Serverless memory (.NET only)

Kernel Memory works and scales at best when running as a service, allowing to ingest thousands of documents and information without blocking your app. However, you can also embed the MemoryServerless class in your app, using KernelMemoryBuilder.

MemoryServerless and MemoryWebClient implement the same interface and offer the same API, so you can easily switch from one to the other.

The embedded serverless mode is available only for .NET applications, by running the KM codebase inside the same process of your .NET application.

By default the serverless memory is volatile and keeps all data only in memory, without persistence on disk. Follow the configuration instructions to persist memory across multiple executions.
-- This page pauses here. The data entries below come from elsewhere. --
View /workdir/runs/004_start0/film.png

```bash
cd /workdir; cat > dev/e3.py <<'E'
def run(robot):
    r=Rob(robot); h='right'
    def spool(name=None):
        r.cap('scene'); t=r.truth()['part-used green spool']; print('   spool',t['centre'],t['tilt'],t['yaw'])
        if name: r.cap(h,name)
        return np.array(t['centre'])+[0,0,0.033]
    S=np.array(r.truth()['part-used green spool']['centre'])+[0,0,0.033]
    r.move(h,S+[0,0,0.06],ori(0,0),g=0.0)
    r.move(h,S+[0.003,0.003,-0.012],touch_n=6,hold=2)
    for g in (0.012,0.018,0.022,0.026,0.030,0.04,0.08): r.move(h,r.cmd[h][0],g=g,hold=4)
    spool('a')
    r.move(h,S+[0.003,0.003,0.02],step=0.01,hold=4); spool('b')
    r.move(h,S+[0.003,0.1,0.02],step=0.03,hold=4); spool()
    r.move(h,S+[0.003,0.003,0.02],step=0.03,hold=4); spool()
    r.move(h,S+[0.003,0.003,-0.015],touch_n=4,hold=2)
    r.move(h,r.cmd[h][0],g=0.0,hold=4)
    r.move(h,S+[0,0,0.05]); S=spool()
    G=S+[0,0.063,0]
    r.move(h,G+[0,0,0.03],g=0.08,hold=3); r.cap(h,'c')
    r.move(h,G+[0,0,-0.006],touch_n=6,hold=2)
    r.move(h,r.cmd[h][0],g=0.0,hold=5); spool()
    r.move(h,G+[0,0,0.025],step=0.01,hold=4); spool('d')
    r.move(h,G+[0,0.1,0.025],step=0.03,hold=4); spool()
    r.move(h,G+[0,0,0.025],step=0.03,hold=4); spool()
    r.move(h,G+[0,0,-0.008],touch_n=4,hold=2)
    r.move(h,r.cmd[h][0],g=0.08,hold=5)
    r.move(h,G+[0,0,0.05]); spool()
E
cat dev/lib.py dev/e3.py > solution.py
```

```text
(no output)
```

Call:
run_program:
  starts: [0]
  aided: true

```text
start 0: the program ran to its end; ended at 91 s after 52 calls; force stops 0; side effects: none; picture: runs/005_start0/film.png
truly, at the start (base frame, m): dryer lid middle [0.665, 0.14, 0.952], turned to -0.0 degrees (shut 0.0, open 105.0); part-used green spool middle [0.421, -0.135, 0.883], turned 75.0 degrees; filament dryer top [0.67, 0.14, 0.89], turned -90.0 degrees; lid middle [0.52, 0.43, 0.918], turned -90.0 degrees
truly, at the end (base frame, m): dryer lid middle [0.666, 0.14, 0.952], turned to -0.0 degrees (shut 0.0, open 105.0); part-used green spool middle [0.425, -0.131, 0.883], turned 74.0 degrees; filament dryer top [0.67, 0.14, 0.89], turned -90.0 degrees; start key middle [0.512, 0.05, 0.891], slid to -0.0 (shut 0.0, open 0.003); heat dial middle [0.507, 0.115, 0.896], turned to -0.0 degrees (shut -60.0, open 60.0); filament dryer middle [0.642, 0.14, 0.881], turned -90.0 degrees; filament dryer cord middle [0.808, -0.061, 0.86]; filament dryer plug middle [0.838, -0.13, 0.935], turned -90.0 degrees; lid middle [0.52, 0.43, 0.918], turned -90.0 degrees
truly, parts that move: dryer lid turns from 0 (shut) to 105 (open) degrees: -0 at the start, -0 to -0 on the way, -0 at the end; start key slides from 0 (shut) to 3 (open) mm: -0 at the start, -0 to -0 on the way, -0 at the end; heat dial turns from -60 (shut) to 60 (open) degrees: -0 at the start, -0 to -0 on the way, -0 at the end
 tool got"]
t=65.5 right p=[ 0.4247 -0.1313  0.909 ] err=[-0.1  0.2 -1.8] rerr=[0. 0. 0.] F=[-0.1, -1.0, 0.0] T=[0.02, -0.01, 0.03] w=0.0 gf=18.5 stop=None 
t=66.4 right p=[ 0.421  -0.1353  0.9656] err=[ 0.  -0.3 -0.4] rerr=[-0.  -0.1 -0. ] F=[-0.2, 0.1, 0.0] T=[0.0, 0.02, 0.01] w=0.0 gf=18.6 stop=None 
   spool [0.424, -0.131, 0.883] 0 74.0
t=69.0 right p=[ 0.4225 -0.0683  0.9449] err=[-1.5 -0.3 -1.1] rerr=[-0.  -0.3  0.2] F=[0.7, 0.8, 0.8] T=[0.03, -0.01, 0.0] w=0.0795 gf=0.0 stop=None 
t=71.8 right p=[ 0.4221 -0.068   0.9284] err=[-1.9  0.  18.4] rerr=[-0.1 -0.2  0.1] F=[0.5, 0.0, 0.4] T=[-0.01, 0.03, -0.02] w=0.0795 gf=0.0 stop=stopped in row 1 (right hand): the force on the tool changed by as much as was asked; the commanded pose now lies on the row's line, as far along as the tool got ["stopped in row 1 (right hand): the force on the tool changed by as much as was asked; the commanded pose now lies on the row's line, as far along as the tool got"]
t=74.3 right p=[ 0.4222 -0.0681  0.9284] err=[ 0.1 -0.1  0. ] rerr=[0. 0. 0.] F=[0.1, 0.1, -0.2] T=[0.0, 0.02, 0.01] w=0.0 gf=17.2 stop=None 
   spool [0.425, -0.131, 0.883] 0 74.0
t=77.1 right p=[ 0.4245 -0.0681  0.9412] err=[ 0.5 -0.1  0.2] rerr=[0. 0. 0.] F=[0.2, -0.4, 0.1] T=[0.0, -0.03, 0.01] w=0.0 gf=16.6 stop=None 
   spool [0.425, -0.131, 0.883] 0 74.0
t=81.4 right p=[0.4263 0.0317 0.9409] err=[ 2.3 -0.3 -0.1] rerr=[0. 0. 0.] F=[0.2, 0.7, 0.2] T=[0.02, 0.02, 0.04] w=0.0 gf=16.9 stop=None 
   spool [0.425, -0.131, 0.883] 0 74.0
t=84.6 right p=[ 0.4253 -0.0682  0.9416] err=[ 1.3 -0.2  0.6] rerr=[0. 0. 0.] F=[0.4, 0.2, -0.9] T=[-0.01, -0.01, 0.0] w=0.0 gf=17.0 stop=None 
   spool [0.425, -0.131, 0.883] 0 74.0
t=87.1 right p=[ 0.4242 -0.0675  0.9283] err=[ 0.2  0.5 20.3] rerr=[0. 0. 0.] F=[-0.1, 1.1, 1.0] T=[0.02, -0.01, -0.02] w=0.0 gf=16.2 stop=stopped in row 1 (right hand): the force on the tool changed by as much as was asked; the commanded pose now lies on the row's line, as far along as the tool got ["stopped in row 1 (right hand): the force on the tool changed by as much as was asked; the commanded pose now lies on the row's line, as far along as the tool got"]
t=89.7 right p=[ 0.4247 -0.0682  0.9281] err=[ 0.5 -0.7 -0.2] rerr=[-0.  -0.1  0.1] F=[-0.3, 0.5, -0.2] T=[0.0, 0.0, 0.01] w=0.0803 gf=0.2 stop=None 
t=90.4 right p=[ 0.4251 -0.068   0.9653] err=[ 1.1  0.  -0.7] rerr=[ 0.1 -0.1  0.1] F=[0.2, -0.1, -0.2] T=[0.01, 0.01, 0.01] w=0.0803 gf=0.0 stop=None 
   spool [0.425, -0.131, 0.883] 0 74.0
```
Importing documents into your Kernel Memory can be as simple as this:

var memory = new KernelMemoryBuilder()
    .WithOpenAIDefaults(Environment.GetEnvironmentVariable("OPENAI_API_KEY"))
    .Build<MemoryServerless>();

// Import a file
await memory.ImportDocumentAsync("meeting-transcript.docx", tags: new() { { "user", "Blake" } });

// Import multiple files and apply multiple tags
await memory.ImportDocumentAsync(new Document("file001")
    .AddFile("business-plan.docx")
    .AddFile("project-timeline.pdf")
    .AddTag("user", "Blake")
    .AddTag("collection", "business")
    .AddTag("collection", "plans")
    .AddTag("fiscalYear", "2023"));

Asking questions:

var answer1 = await memory.AskAsync("How many people attended the meeting?");

var answer2 = await memory.AskAsync("what's the project timeline?", filter: new MemoryFilter().ByTag("user", "Blake"));

The code leverages the default documents ingestion pipeline:

  1. Extract text: recognize the file format and extract the information
  2. Partition the text in small chunks, to optimize search
  3. Extract embedding using an LLM embedding generator
  4. Save embedding into a vector index such as Azure AI Search, Qdrant or other DBs.

Documents are organized by users, safeguarding their private information. Furthermore, memories can be categorized and structured using tags, enabling efficient search and retrieval through faceted navigation.